第6話 魔物とご対面
メロは急いで横に置いてあった松明を拾い上げ、魔物を照らした。
猪に似ているが、猪よりはるかにでかい。それにさすが魔物というべきか、全体から
突進してきたりしないよな?
と危惧した瞬間まさにこっちに突進してきた!
俺とメロは横っ飛びになんとかかわす。魔物はそのまま止まらず洞窟の壁に激突した。ものすごい衝撃と振動で俺とメロはよろけた。岩の破片がぱらぱら上から落ちてくる。
こ、こんなやつを倒すのかよ。
足ががくがく震える。腰が今にも抜けそうだ。しかしメロは魔物の角が洞窟の壁に刺さり、抜けなくなっているチャンスを見逃さなかった。
「ルイス様、今です! 僕が魔物の四肢を凍らせて動きを封じますから、剣で首を落としてください!」
言うなりメロは氷の魔法を発動した。気合の入れ具合からかなり全力だと分かる。
角が抜けない魔物は苛立ったように咆哮した。鼓膜が破れそうな雄たけびで、地響きが轟く。角を壁から引き抜こうと必死にもがくが、すでに四肢はメロによって凍らされ、がっちりと固定されていた。
「ルイス様、はやく! 長くはもちません」
メロが泣き叫ぶように言った。俺は震える自分の足を叱咤して、腰の剣を抜いた。
そうだ、こんなにメロが頑張っているのに、俺がしっかりしないでどうする。
俺はうおおおおおおと叫びながら魔物に飛びかかった。奴の太い首めがけて剣を降ろす。
ぽきっと音がしたのと、魔物が角を自力で引き抜いたのが同時だった。その反動で四肢を固定していた氷がばきんと砕ける。俺もわけが分からず吹っ飛ばされた。
剣が跳ね返された?
おそるおそる右手の剣を見る。
剣の刃がポッキリと真ん中あたりから折れていた。
長いあいだ自室のベッドの下で埃をかぶっていた俺の剣は手入れもされず、だいぶ脆くなっていたようだ。

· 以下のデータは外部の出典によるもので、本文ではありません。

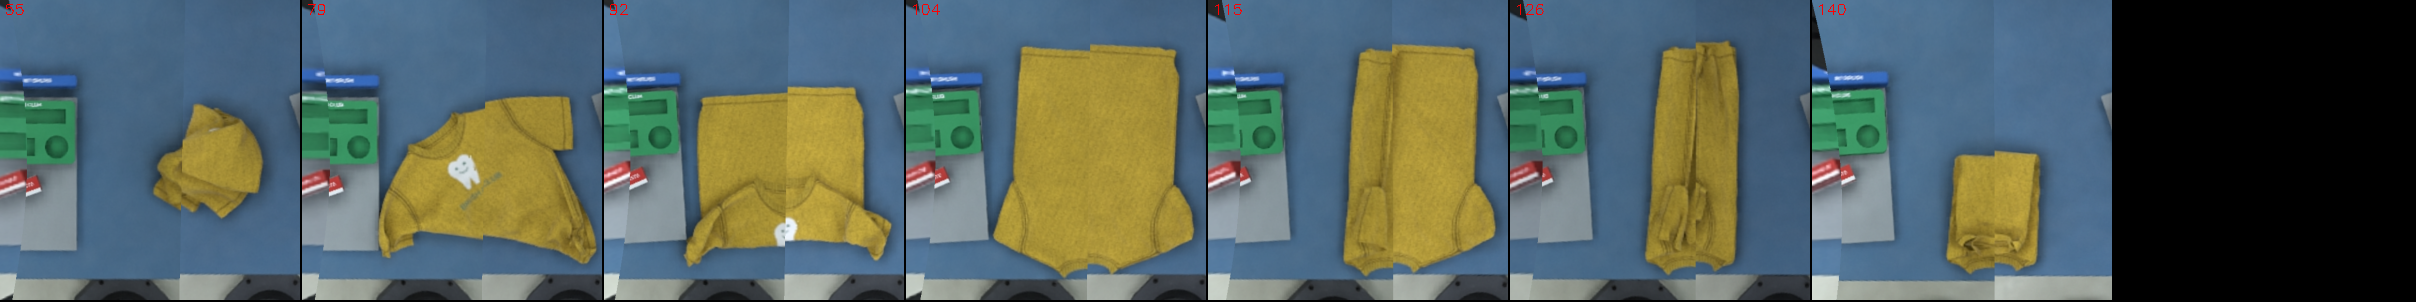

魔物が「よくもやりやがったな」というような鋭い目で俺を見ている。
終わった。
詰んだ。
ちゃんと剣の手入れをしておけばよかった。
「ぐおおおおおおおおお」
魔物が俺に向かって突進してくる。俺は腰が抜けて動けない。終わりだ、目をつぶる余裕さえない。
「ルイス様!」
俺は気がついたら突き飛ばされていた。そして俺の代わりにメロが魔物の角を受けた。
魔物の角はメロの背中を荷袋ごとえぐり、遠くへふっとばした。洞窟の壁に打ちつけられたメロは声もなくその場に落ちた。荷袋の中のものがばらばらとこぼれる。
「メ……メロ、メロ!!」
俺は四つん這いになってメロの元へ這って行き、抱き起した。
「ルイス様……逃げ……て」
薄目を開けたメロが息も絶え絶えに、俺に手を伸ばした。俺はその手を強く握る。
「メロ……!」
背後から魔物が迫ってきた。獲物を逃がすまいと禍々しいその双眸は俺とメロに向けられている。
魔物が足を蹴って駆けた。
俺はメロを抱きしめる。覚悟を決めたそのとき―――
みしみしという音がしたかと思うとあっという間に天井が崩れ、魔物を押しつぶした。
さっき角が刺さって魔物が暴れたから洞窟にひびが入って崩れたんだ!
「ぐおおおおおおお」
崩れた壁の向こうで魔物の唸り声がする。まだ生きてやがるのか、しぶとい奴だ。
だけどもうどうでもいい。
俺はメロを背負うと洞窟の入り口を目指した。メロを、メロを助けなくては。